Ravi D. Rao, Ann C. Mladek, Jeffrey D. Lamont, Jennie M. Goble, Charles Erlichman, C. David James, Jann N Sarkaria

Research output: Contribution to journalArticle

86 Citations (Scopus)

Abstract

Elevated epidermal growth factor receptor (EGFR) and mammalian target of rapamycin (mTOR) signaling are known to contribute to the malignant properties of glioblastoma multiforme (GBM), which include uncontrolled cell proliferation and evasion of apoptosis. Small molecule inhibitors that target these protein kinases have been evaluated in multiple clinical trials for cancer patients, including those with GBM. Here we have examined the cellular and molecular effects of a combined kinase inhibition of mTOR (rapamycin) and EGFR (EKI-785) in U87 and U251 GBM cells. Simultaneous treatment with rapamycin and EKI-785 results in synergistic antiproliferative as well as proapoptotic effects. At a molecular level, rapamycin alone significantly decreases S6 phosphorylation, whereas EKI-785 alone promotes substantially reduced signal transducer and activator of transcription (STAT3) phosphorylation. Treatment with rapamycin alone also increases Akt phosphorylation on Ser-473, but this effect is blocked by a simultaneous administration of EKI-785. Individually, EKI-785 diminishes while rapamycin promotes the binding of the translation inhibitor eukaryotic initiation factor 4E binding protein (4EBP1) to the eukaryotic translation initiation factor 4E (eIF4E).
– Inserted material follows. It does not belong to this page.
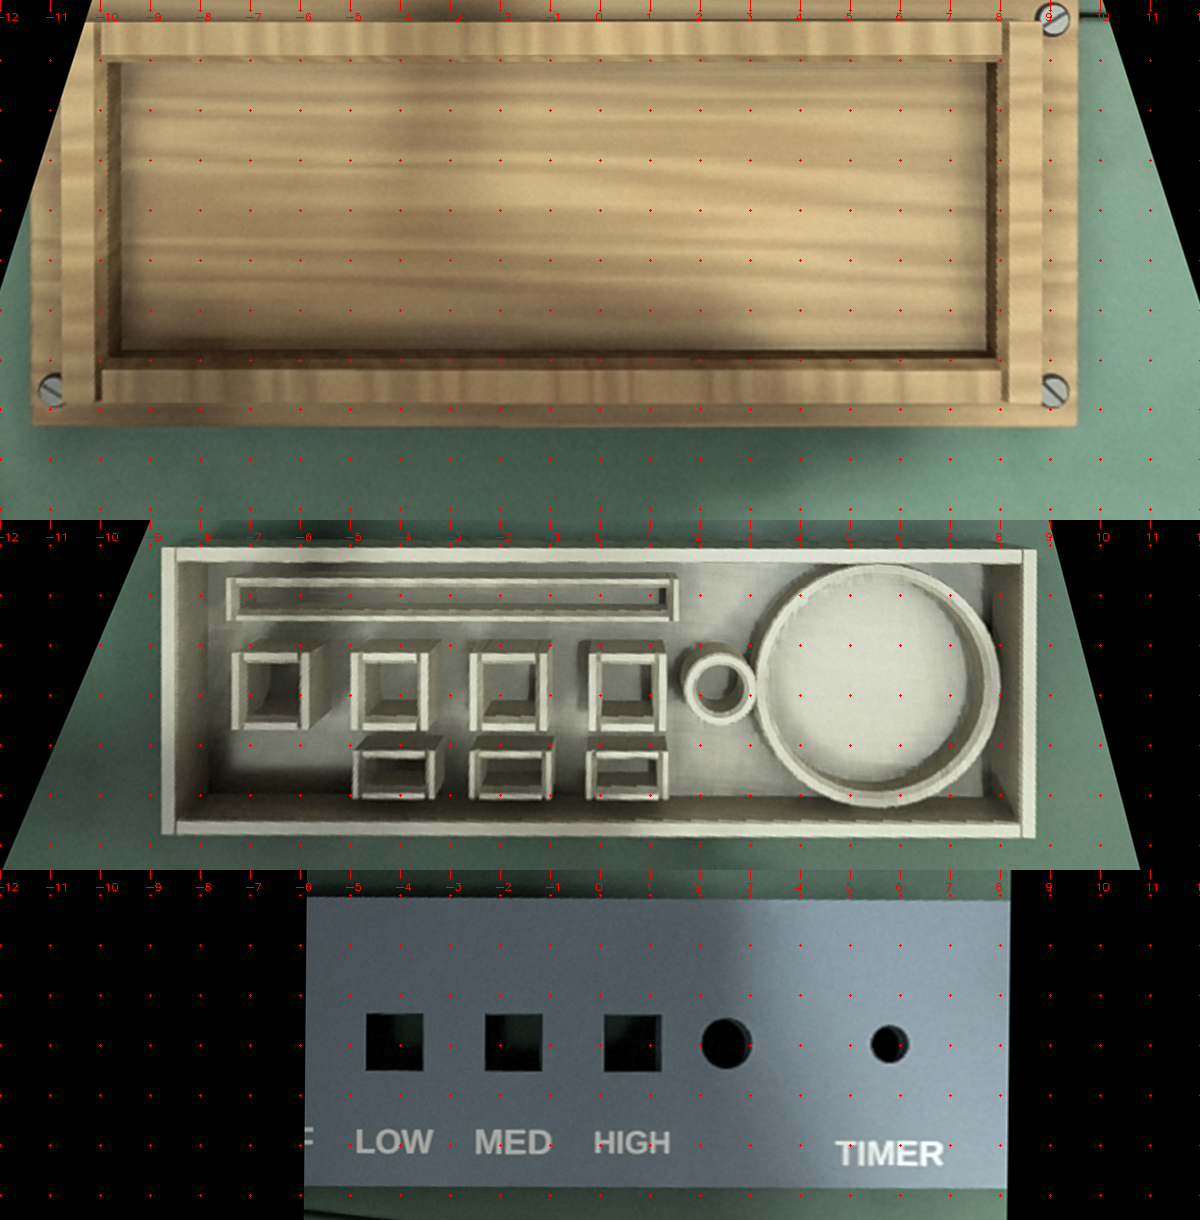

In spite of these opposing effects, the highest level of 4EBP1-eIF4E binding occurs with the combination of the two inhibitors. These results indicate that the inhibition of EGFR and mTOR has distinct as well as common signaling consequences and provides a molecular rationale for the synergistic antitumor effects of EKI-785 and rapamycin administration.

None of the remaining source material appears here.